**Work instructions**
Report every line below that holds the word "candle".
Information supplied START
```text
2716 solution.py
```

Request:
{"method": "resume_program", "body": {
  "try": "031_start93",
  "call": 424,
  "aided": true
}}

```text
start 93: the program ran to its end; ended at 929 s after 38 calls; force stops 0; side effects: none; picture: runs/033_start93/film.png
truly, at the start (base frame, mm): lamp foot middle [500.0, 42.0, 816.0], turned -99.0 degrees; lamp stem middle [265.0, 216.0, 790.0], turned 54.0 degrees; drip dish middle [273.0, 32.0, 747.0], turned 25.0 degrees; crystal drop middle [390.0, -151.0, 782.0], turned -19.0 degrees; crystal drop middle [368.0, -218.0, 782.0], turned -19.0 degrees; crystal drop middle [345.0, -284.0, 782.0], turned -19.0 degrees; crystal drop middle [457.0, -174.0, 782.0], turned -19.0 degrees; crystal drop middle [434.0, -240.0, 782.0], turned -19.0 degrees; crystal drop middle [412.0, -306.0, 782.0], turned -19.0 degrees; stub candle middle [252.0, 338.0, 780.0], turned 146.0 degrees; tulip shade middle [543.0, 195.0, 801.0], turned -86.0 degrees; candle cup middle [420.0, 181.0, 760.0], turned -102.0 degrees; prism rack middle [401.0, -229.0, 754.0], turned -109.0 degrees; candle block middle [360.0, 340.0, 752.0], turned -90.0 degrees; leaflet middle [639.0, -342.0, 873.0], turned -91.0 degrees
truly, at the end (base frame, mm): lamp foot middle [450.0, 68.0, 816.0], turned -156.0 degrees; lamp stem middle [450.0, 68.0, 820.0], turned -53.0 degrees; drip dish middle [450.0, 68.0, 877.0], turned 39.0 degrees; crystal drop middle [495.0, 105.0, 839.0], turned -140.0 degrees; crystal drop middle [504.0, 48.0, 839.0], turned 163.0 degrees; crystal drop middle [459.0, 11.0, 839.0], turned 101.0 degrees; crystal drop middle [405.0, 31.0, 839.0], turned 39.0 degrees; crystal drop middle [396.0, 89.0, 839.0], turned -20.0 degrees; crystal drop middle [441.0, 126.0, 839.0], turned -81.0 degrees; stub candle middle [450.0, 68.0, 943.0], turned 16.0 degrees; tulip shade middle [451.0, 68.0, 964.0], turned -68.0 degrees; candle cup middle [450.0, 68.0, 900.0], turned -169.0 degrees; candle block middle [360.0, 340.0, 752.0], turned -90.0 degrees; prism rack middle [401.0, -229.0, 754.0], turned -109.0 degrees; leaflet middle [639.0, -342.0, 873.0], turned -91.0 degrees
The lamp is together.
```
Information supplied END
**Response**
truly, at the start (base frame, mm): lamp foot middle [500.0, 42.0, 816.0], turned -99.0 degrees; lamp stem middle [265.0, 216.0, 790.0], turned 54.0 degrees; drip dish middle [273.0, 32.0, 747.0], turned 25.0 degrees; crystal drop middle [390.0, -151.0, 782.0], turned -19.0 degrees; crystal drop middle [368.0, -218.0, 782.0], turned -19.0 degrees; crystal drop middle [345.0, -284.0, 782.0], turned -19.0 degrees; crystal drop middle [457.0, -174.0, 782.0], turned -19.0 degrees; crystal drop middle [434.0, -240.0, 782.0], turned -19.0 degrees; crystal drop middle [412.0, -306.0, 782.0], turned -19.0 degrees; stub candle middle [252.0, 338.0, 780.0], turned 146.0 degrees; tulip shade middle [543.0, 195.0, 801.0], turned -86.0 degrees; candle cup middle [420.0, 181.0, 760.0], turned -102.0 degrees; prism rack middle [401.0, -229.0, 754.0], turned -109.0 degrees; candle block middle [360.0, 340.0, 752.0], turned -90.0 degrees; leaflet middle [639.0, -342.0, 873.0], turned -91.0 degrees
truly, at the end (base frame, mm): lamp foot middle [450.0, 68.0, 816.0], turned -156.0 degrees; lamp stem middle [450.0, 68.0, 820.0], turned -53.0 degrees; drip dish middle [450.0, 68.0, 877.0], turned 39.0 degrees; crystal drop middle [495.0, 105.0, 839.0], turned -140.0 degrees; crystal drop middle [504.0, 48.0, 839.0], turned 163.0 degrees; crystal drop middle [459.0, 11.0, 839.0], turned 101.0 degrees; crystal drop middle [405.0, 31.0, 839.0], turned 39.0 degrees; crystal drop middle [396.0, 89.0, 839.0], turned -20.0 degrees; crystal drop middle [441.0, 126.0, 839.0], turned -81.0 degrees; stub candle middle [450.0, 68.0, 943.0], turned 16.0 degrees; tulip shade middle [451.0, 68.0, 964.0], turned -68.0 degrees; candle cup middle [450.0, 68.0, 900.0], turned -169.0 degrees; candle block middle [360.0, 340.0, 752.0], turned -90.0 degrees; prism rack middle [401.0, -229.0, 754.0], turned -109.0 degrees; leaflet middle [639.0, -342.0, 873.0], turned -91.0 degrees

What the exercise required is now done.